Consumer prices rose moderately in July amid lower costs for goods, including used cars, as the Federal Reserve’s battle to cool inflation showed signs of progress.
The Consumer Price Index — a closely-watched measure of inflation that tracks changes in the costs of everyday goods and services — rose 3.2% in July versus a year earlier, according to data released on Thursday.
July’s acceleration is slightly above June’s 3% annual gain in prices, though it pales in comparison to June 2022, when inflation peaked at 9.1% to hit a four-decade high.
The core CPI — which excludes volatile food and energy prices — rose 0.2% from a month ago, matching the 0,2% increase in June.
The leveling off in the key gauge monitored by the Fed could sway the central bankers to halt another interest rate hike when the agency meets next month.
The CPI’s 3.2% increase was slightly lower than the 3.3% advance economists expected, remains above the Fed’s 2% target.

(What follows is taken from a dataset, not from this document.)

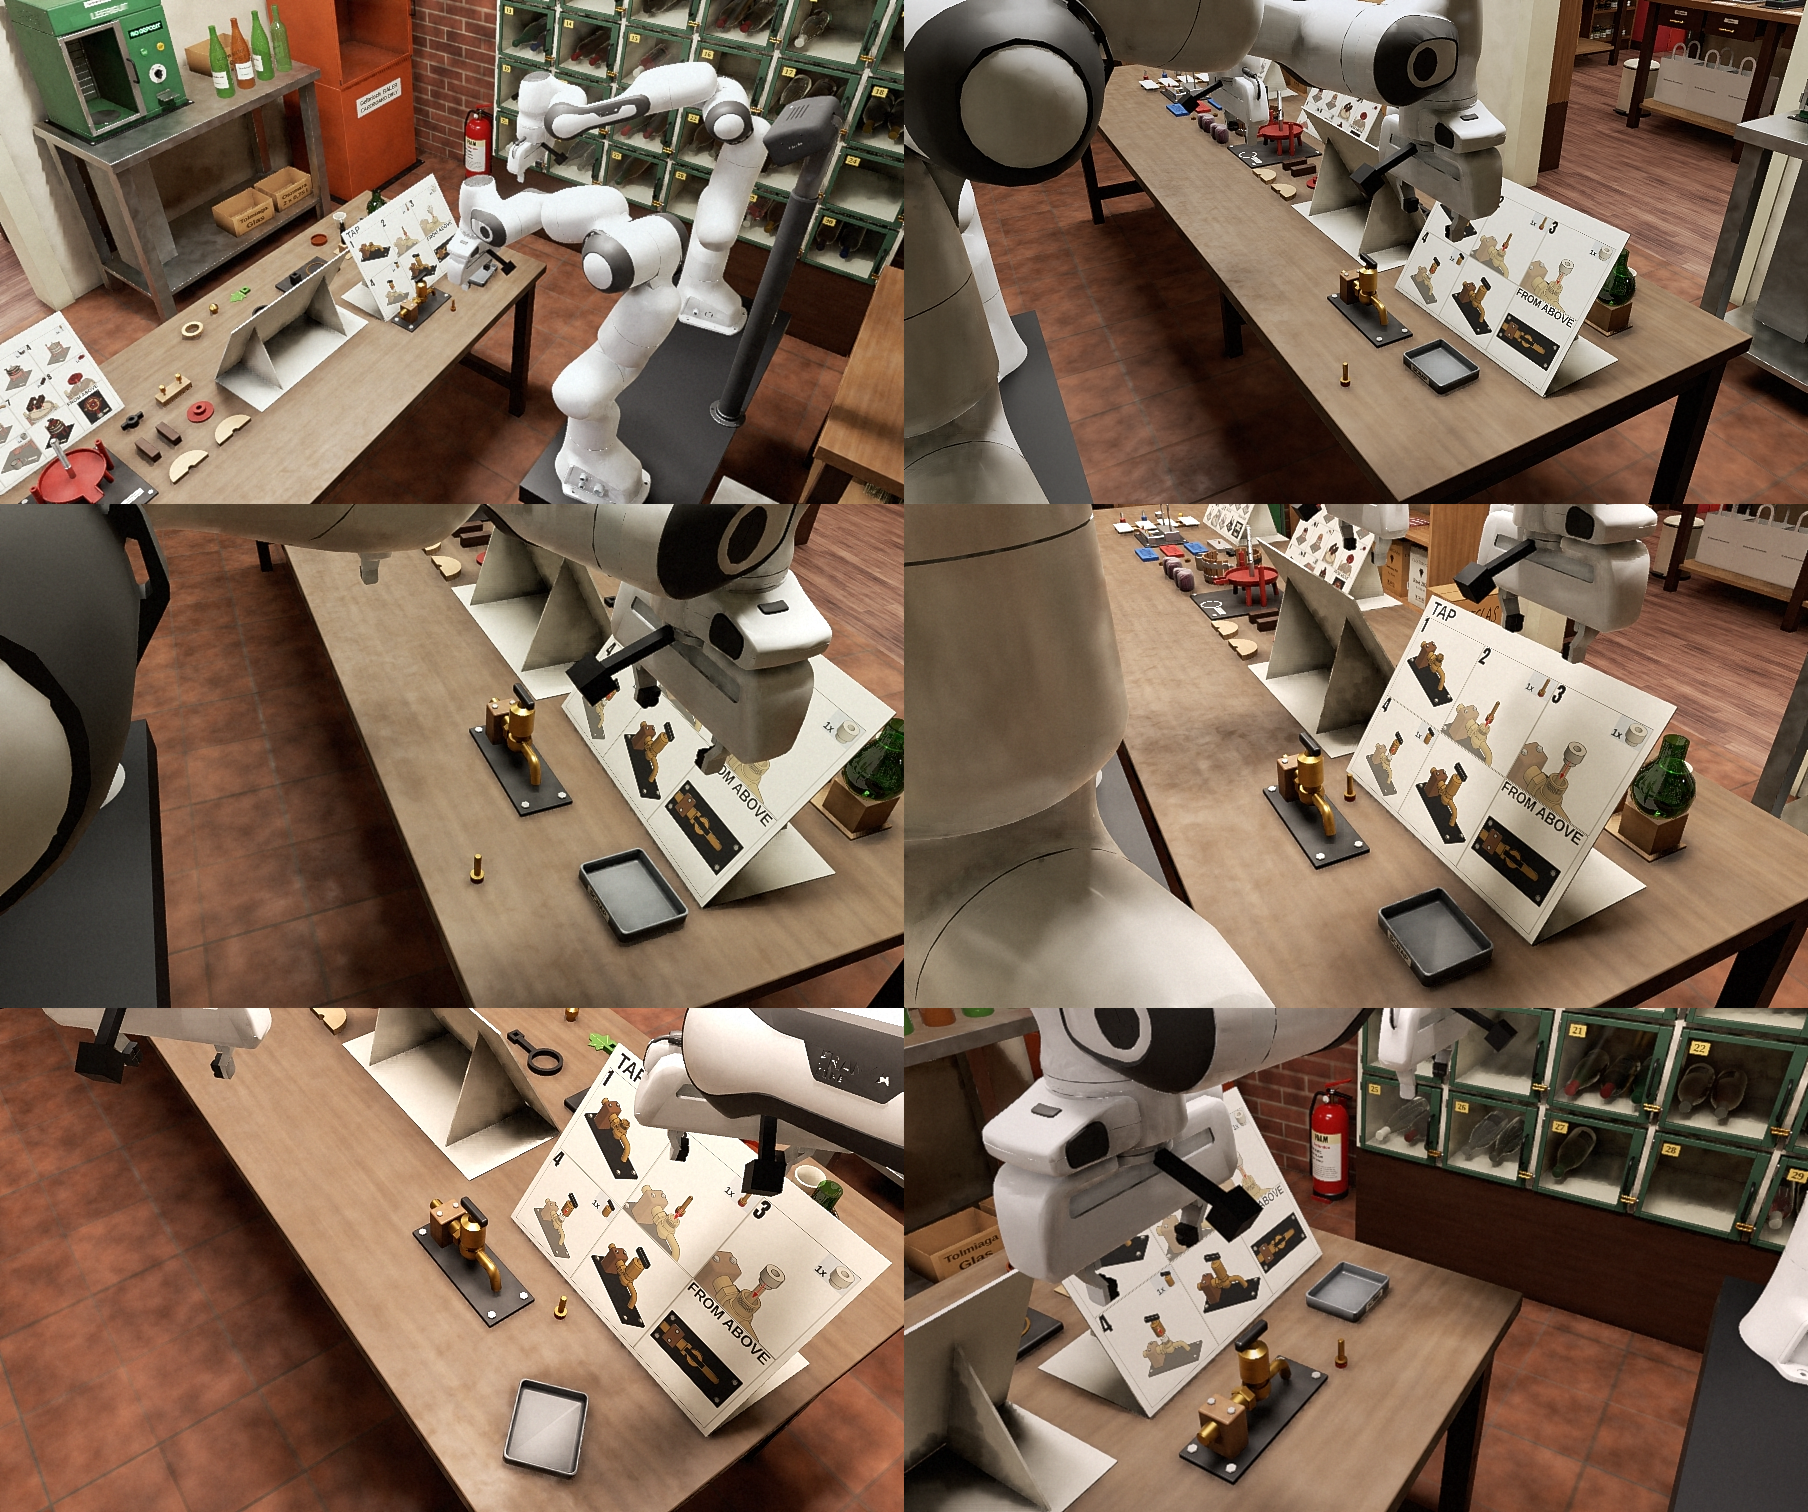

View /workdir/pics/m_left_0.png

Core CPI was up 4.7% over the last 12 months, right on par with what economists expected.
Rising housing costs were by far the largest contributor to July’s uptick in prices, accounting for 90% of the advance, the Bureau of Labor Statistics reported.
The indexes for motor vehicle insurance, education and recreation also remained strong.
The food index increased 0.2% in July, with beef increasing the most, at 2.4%. Fruits and vegetables increased 0.4% last month.
Energy, meanwhile, rose 0.1%, despite pain at the pump as gas prices hit an eight-month high late last month.
Airline fares, used cars and trucks, medical care and communication decreased last month, the report said.
The latest figures come after the Fed hiked rates another 25 basis points to a 22-year high last month, making the benchmark federal-funds rate to a range between 5.25% and 5.5%.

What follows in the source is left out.